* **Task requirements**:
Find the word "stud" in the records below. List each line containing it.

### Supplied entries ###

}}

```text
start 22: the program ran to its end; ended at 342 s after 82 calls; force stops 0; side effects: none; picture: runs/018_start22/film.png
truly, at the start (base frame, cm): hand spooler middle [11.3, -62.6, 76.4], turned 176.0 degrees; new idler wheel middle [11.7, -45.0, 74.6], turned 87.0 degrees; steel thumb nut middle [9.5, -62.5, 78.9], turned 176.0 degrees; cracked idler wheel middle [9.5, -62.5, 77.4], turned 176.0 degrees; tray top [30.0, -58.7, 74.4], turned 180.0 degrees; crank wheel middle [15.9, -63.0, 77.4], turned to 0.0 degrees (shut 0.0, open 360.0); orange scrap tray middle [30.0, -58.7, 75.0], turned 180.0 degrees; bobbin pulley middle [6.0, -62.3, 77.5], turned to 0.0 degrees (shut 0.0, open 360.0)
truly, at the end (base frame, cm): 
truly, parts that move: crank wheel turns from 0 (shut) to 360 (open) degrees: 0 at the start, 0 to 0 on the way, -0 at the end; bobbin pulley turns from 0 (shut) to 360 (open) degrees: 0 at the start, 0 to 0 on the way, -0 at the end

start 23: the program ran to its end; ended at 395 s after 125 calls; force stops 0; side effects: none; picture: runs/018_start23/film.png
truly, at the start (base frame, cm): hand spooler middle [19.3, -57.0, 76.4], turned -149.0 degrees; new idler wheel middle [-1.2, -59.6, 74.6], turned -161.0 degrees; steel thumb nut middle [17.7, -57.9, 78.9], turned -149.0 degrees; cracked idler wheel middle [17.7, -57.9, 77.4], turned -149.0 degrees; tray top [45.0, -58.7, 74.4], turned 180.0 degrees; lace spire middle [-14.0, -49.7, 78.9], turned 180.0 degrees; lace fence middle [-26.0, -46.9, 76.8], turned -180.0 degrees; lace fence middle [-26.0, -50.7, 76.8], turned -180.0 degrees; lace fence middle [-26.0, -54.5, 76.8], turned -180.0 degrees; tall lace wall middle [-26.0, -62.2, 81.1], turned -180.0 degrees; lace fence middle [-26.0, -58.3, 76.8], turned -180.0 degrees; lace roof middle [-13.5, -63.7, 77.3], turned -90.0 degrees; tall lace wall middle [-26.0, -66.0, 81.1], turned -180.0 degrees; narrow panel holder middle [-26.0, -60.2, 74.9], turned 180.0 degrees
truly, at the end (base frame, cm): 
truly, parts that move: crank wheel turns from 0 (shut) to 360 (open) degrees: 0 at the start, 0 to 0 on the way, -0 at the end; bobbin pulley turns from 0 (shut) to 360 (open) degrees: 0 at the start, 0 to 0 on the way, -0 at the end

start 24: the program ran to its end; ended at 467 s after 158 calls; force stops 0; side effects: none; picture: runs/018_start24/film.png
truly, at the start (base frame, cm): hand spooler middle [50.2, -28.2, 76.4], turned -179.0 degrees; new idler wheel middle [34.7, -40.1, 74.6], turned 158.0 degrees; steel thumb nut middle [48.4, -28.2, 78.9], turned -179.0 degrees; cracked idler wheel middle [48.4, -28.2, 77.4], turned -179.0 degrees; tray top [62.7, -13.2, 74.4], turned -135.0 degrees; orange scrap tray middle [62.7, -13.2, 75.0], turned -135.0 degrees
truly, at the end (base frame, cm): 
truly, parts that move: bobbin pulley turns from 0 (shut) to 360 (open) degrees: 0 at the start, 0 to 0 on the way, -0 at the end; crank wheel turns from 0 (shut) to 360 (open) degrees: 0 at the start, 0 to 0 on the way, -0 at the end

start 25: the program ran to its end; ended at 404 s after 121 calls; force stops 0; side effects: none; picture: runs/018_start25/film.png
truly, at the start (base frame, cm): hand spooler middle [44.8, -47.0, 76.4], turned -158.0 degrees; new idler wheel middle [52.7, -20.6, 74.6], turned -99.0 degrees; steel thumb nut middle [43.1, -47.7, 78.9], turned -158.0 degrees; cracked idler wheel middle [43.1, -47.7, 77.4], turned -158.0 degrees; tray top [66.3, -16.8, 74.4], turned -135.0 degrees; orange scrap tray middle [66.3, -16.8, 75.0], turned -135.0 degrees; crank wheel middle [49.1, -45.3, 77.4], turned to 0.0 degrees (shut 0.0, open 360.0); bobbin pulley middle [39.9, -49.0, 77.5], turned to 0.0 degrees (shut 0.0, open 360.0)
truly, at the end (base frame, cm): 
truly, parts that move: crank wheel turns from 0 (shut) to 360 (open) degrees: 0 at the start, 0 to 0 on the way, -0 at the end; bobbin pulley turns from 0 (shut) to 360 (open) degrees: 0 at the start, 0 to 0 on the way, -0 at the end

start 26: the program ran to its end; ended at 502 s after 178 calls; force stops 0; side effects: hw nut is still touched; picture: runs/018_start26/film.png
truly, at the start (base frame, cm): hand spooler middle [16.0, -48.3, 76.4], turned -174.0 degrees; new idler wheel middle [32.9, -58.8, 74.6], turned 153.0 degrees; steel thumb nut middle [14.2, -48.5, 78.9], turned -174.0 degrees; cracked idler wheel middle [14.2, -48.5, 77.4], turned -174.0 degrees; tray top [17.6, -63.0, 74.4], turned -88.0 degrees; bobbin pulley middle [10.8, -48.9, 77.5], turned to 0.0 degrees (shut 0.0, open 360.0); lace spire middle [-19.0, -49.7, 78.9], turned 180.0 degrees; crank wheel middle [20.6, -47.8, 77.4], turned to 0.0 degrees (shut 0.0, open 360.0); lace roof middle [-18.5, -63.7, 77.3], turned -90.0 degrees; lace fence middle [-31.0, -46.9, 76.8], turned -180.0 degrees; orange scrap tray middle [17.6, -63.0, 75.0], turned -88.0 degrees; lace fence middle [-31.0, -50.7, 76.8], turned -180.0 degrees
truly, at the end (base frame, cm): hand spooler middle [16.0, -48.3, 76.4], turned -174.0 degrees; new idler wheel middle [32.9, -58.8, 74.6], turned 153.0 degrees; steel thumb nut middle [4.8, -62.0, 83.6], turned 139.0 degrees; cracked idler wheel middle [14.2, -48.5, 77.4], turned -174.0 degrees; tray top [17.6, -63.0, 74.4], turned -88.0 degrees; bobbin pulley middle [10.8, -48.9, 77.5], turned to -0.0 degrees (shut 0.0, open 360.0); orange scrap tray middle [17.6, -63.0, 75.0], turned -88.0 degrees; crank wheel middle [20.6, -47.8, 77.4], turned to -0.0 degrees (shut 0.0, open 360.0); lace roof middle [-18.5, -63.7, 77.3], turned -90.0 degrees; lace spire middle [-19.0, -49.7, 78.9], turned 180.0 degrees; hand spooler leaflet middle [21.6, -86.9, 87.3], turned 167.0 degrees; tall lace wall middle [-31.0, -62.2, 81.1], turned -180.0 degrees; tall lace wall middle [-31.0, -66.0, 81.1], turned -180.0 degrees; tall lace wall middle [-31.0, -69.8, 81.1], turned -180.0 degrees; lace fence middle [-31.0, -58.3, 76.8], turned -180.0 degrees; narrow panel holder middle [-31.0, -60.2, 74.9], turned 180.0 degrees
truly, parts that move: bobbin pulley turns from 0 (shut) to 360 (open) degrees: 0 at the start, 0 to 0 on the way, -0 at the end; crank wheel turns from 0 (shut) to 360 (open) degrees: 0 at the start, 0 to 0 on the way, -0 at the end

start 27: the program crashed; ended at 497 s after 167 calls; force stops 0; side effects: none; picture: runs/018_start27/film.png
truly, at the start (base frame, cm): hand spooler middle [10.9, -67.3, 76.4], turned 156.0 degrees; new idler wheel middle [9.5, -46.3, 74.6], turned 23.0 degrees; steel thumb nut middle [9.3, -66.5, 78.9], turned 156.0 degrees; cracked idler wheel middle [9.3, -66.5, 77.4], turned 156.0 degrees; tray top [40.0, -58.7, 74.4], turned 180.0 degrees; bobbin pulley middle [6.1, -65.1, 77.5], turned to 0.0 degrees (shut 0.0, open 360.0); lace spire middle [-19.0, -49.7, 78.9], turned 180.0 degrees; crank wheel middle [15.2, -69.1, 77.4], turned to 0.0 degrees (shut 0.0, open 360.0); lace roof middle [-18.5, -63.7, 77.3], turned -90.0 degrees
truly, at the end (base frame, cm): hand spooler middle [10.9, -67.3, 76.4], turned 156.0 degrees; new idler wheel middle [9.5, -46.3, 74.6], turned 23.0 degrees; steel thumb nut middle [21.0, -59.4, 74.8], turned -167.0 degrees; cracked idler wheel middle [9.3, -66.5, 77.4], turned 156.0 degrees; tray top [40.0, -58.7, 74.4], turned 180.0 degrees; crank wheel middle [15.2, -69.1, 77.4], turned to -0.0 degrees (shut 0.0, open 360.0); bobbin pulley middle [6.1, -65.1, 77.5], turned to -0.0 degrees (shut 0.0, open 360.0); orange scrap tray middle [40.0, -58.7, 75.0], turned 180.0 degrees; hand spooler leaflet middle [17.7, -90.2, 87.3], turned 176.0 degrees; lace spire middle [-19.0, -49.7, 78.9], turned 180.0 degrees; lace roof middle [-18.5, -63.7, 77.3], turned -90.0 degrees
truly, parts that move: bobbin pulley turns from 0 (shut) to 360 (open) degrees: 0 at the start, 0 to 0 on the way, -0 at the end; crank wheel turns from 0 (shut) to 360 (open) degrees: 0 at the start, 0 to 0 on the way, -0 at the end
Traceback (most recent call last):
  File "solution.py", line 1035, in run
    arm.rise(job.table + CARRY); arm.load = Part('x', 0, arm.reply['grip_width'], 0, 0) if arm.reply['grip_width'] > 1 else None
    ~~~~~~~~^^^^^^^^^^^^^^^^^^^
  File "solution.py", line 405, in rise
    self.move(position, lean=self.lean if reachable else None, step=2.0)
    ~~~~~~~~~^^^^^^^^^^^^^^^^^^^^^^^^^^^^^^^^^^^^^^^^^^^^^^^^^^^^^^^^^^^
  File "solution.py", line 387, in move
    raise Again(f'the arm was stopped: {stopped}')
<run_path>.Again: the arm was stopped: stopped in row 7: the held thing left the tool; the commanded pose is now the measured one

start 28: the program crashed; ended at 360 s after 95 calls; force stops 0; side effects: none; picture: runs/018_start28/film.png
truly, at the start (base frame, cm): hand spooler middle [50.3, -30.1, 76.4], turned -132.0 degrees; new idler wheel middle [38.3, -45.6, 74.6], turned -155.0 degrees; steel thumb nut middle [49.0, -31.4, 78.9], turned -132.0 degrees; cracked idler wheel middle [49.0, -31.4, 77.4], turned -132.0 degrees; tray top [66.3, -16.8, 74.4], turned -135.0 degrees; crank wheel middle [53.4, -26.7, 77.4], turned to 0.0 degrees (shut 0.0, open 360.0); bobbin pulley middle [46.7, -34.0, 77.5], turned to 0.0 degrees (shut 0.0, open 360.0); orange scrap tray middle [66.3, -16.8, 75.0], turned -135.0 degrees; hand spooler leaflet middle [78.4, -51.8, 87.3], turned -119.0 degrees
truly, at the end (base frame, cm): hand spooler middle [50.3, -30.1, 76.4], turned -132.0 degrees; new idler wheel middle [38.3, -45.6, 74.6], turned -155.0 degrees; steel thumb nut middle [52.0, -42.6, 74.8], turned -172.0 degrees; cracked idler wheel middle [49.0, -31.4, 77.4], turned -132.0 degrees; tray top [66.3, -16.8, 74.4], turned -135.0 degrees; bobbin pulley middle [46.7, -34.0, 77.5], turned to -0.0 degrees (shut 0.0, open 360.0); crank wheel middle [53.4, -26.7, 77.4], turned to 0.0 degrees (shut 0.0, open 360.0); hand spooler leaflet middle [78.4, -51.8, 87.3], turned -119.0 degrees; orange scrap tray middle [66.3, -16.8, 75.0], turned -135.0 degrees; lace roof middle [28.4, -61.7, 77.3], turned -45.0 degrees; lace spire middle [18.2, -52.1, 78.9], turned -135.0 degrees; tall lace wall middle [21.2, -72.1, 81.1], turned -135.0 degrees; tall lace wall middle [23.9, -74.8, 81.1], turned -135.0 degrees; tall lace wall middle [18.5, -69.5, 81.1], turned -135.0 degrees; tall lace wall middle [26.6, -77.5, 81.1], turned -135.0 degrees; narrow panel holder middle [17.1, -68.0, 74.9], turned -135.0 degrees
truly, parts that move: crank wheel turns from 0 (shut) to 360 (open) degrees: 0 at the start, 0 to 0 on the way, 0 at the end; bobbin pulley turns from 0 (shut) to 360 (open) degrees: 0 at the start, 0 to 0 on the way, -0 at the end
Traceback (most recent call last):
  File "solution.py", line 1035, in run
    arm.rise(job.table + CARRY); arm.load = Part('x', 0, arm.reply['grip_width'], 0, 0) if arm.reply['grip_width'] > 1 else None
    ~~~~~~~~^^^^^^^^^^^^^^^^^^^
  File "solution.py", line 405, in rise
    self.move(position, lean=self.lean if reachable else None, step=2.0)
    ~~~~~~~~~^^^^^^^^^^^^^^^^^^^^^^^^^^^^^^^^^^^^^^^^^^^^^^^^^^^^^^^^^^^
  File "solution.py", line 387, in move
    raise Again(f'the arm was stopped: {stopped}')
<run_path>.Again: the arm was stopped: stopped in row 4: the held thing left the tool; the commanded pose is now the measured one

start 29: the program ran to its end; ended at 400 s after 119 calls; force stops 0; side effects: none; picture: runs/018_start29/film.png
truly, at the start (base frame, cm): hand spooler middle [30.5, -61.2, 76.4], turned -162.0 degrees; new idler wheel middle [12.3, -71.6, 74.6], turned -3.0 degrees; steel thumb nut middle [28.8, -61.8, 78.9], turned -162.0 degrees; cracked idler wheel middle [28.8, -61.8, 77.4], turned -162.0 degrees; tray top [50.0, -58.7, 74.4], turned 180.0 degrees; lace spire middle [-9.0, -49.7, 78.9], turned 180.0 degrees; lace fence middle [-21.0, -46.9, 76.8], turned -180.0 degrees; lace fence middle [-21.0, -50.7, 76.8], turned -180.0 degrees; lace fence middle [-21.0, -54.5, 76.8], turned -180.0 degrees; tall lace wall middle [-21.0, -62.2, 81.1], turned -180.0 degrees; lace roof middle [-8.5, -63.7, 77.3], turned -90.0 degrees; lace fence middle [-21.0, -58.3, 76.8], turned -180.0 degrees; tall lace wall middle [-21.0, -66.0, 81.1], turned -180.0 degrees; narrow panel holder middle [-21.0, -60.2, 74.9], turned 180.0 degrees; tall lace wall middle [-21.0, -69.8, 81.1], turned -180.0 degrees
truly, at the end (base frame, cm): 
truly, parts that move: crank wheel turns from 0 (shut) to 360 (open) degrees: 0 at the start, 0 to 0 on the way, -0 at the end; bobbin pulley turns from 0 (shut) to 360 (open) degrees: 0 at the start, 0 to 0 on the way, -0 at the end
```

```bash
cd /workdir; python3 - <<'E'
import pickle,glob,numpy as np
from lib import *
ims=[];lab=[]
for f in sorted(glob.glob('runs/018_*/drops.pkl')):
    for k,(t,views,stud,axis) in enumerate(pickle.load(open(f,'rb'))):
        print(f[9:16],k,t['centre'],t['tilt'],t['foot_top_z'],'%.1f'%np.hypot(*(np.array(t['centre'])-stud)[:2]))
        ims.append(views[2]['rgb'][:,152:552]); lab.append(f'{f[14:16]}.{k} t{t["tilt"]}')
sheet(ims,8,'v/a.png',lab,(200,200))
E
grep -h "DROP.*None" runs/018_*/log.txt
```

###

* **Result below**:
    for k,(t,views,stud,axis) in enumerate(pickle.load(open(f,'rb'))):
        print(f[9:16],k,t['centre'],t['tilt'],t['foot_top_z'],'%.1f'%np.hypot(*(np.array(t['centre'])-stud)[:2]))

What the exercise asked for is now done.